Well this is my first time ever submitting an answer, so I don't see myself winning. This is basically a brute force method to figure out all answers and then it grabs and returns the smallest ones in an array. with the first argument being the length and the second being an array with the outputs.

if the input is "1-2=9" the output is [1,["1+2=3","7-2=5"]]
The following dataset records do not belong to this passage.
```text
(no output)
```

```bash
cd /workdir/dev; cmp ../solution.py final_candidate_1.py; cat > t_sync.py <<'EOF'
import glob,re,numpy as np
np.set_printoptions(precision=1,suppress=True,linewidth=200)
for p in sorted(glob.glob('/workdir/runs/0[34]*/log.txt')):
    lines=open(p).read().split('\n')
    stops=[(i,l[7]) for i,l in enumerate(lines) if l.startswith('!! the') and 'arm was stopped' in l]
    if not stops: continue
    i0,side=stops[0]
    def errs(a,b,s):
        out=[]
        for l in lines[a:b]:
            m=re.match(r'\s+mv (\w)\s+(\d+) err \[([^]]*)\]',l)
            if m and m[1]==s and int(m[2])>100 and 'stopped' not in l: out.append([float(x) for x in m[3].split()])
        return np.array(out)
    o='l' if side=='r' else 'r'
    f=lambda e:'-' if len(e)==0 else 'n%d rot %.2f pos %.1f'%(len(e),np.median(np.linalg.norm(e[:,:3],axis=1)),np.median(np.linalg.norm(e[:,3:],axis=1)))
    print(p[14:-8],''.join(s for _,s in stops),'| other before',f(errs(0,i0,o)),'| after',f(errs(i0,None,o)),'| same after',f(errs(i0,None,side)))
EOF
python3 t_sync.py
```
and here is the uncompressed code:

function ms(s) {
a=[[1,2,3,4,5,6],[4,5],[2,3,5,6,8],[3,4,5,6,8],[1,4,5,8],[1,3,4,6,8],[1,2,3,4,6,8],[4,5,6],[1,2,3,4,5,6,8],[1,3,4,5,6,8]];
a["+"] = [8, 0];
a["-"] = [8];
a["="] = [7, 9];
a[" "] = [];
l = 0;
p = [];
u = [];
r = /^([1-9]\d*|0)([+-]([1-9]\d*|0))*=([1-9]\d*|0)([+-]([1-9]\d*|0))*$/;
b = /(=.*=|[+=-]{2,}|^[+=-])/;
if (!s.match(r)) return -1;
function f(g,h)
{
    d=(g.length>h.length?h:g).split('');
    e=(g.length>h.length?g:h).split('');
    longer=Math.max(d.length, e.length);
    if(0!==d.length&&0!==e.length)
    {
        g=[];
        for(x in d)
        {
            g[x]=[];
            for(y in e)
            {
                g[x][y]=(y-x>1)?-1:function(g, h){r=0;for(j in h)if(g.indexOf(h[j])>-1)r++;return g.length+h.length-2*r;}(a[d[x]],a[e[y]]);
            }
        }
        v=function(d,e)
        {
        for(var y=d.length-2;y>=0;y--) g[e.length-1][y]+=g[e.length-1][y+1];
        for(var y=d.length-2;y>=0;y--)
            for(var x=0;x<e.length-1;x++)
                if(y-x<=1)
                    g[x][y]+=g[x][y+1]==-1?g[x+1][y+1]:Math.min(g[x+1][y+1], g[x][y+1]);
        return g[0][0]/2}(e,d)
        return v
    }
    return -1;
}
g=function(n, s, i){if (i===0 && s.match(r) && eval(s.replace('=','=='))){n.push(s);return;}for (var c in a) if(i>=a[c].length && c!=" " && !(s+c).match(b)) g(n, s+c, i-a[c].length);};
g(p, "", function(q){m=0;for(var t in q)m+=a[q[t]].length;return m}(s.split('')));
for (var i in p)
{
    k=f(s, p[i]);
    if (!u[k]) u[k] = [];
    u[k].push(p[i]);
}
for (var q in u) return [q, u[q]];
return -1;
}

Warning: Don't do equations like 950-250=750 it uses ~45 Matchsticks and because this code uses brute force it will cause javascript to hang.

Answer 2

Perl, 334

Fairly fast as long as the solution is reachable in 1 or 2 moves. When there is no solution you are up for a long wait even in the smallest case of 1=7.

#!perl -p
@y=map{sprintf"%010b",$_}63,24,118,124,89,109,111,56,127,125,64,192,768;
$y{$z{$y[$c++]}=$_}=$y[$c]for 0..9,qw(- + =);
$"="|";$l=s/./$y{$&}/g;$x{$_}=1;for$m(0..y/1//){
last if$_=(map"$m $_",grep{s/@y/$z{$&}/g==$l&&/^\d.*\d$/&!/\D\D/&!/\b0\d/&y/=//==1&&eval s/=/==/r}keys%x)[0];
$_=-1;s/0/"$`1$'"=~s!1!$x{"$`0$'"}=1!ger/eg for keys%x}

Example:

$ time perl ~/matchstick.pl <<<950-250=750
2 990-250=740

real    0m39.835s
user    0m39.414s
sys 0m0.380s

This will not find solutions that change the length of the equasion like 11=4 -> 2 11=11, but I am not sure it this would be allowed.